Today, the machine learning algorithms are extensively used to find the solutions to various challenges arising in manufacturing self-driving cars. With the incorporation of sensor data processing in an ECU (Electronic Control Unit) in a car, it is essential to enhance the utilization of machine learning to accomplish new tasks. The potential applications include evaluation of driver condition or driving scenario classification through data fusion from different external and internal sensors - like lidar, radars, cameras or the IoT (Internet of Things).
The applications that run the infotainment system of a car can receive the information from sensor data fusion systems and for example, have the capability to direct the car to a hospital if it notices that something is not right with the driver.
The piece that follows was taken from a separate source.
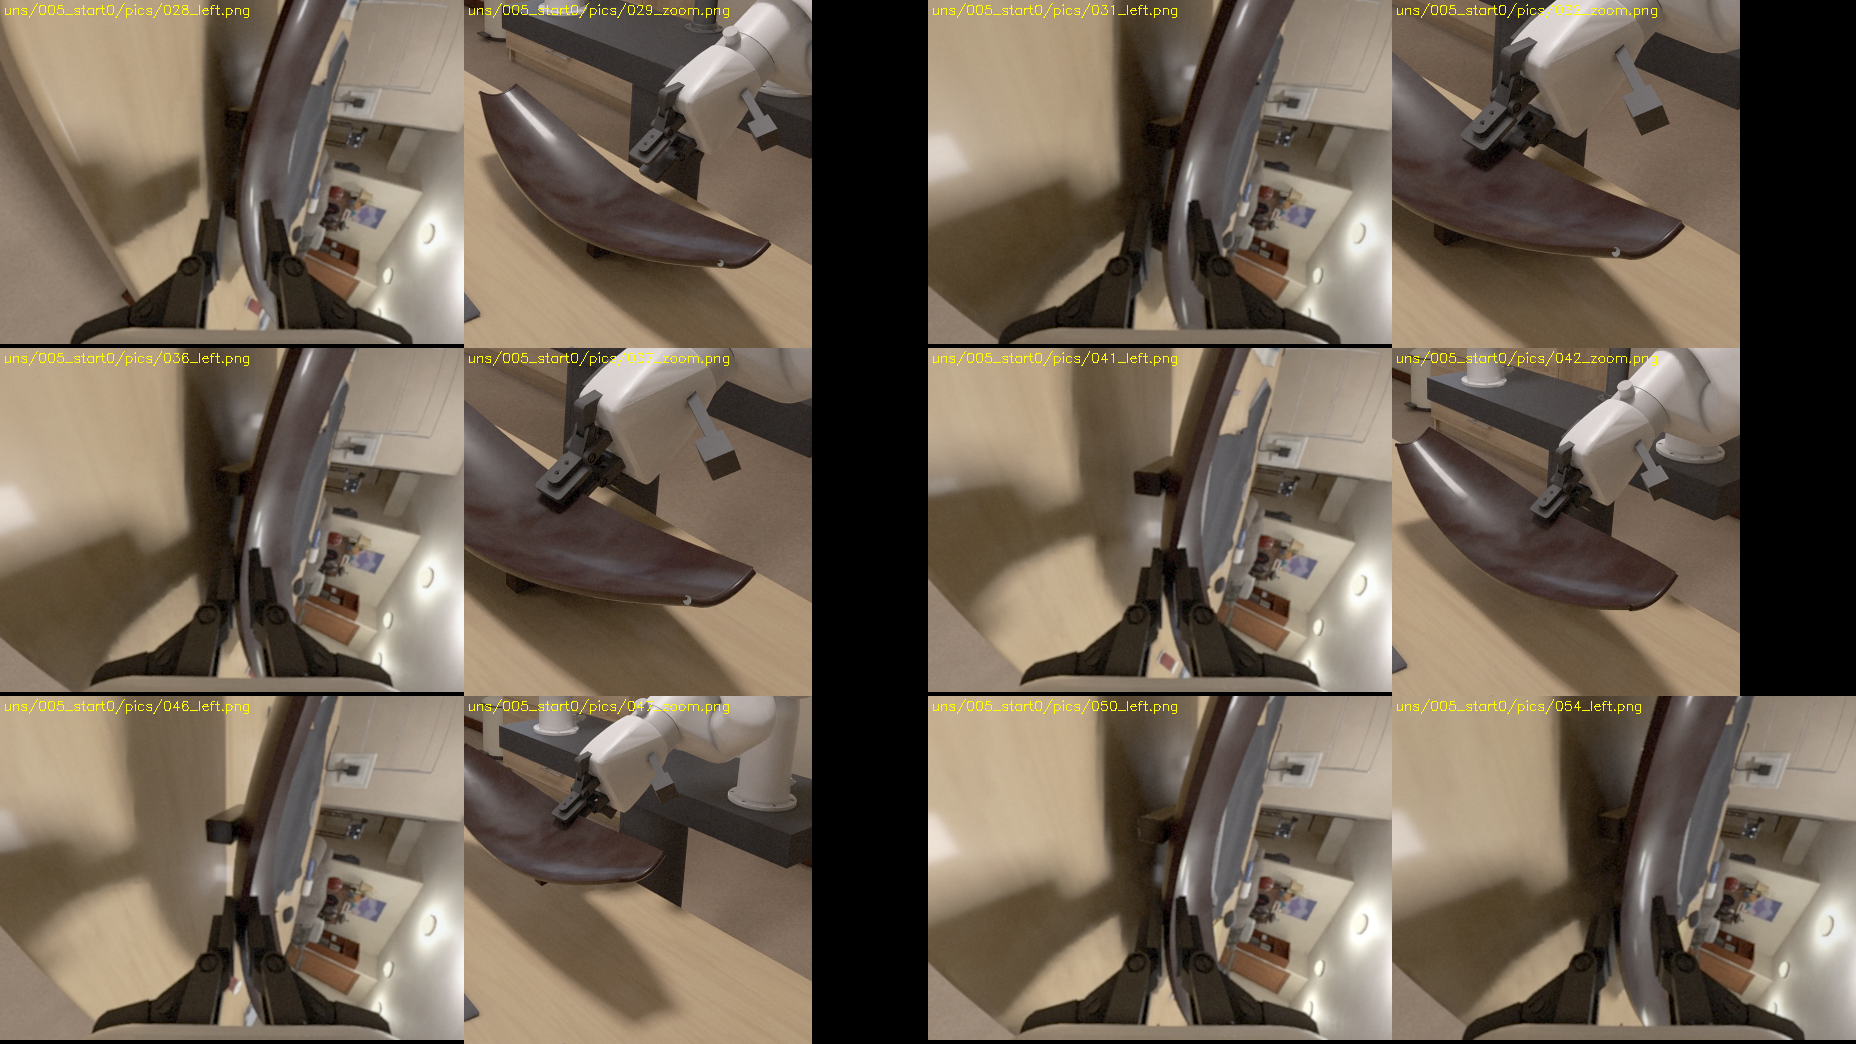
This application based on machine learning also includes the driver’s speech and gesture recognition and language translation. The algorithms are classified as an unsupervised and supervised algorithms. The difference between both of them is how they learn.
The Supervised algorithms make use of a training dataset to learn and they continue to learn till they get to the level of confidence they aspire for (the minimization of the probability of error). The supervised algorithms can be sub-categorized into regression, classification and anomaly detection or dimension reduction.
The Unsupervised algorithms try to derive value from the available data. This implies, within the available data, an algorithm develops a relation in order to detect the patterns or divides the data set into subgroups depending on the level of similarity between them. The Unsupervised algorithms can be largely sub-categorized into association rule learning and clustering.
The reinforcement algorithms are another set of machine learning algorithms which fall between unsupervised and supervised learning. For each training example, there is a target label in supervised learning; there are no labels at all in unsupervised learning; the reinforcement learning consists of time-delayed and sparse labels - the future rewards.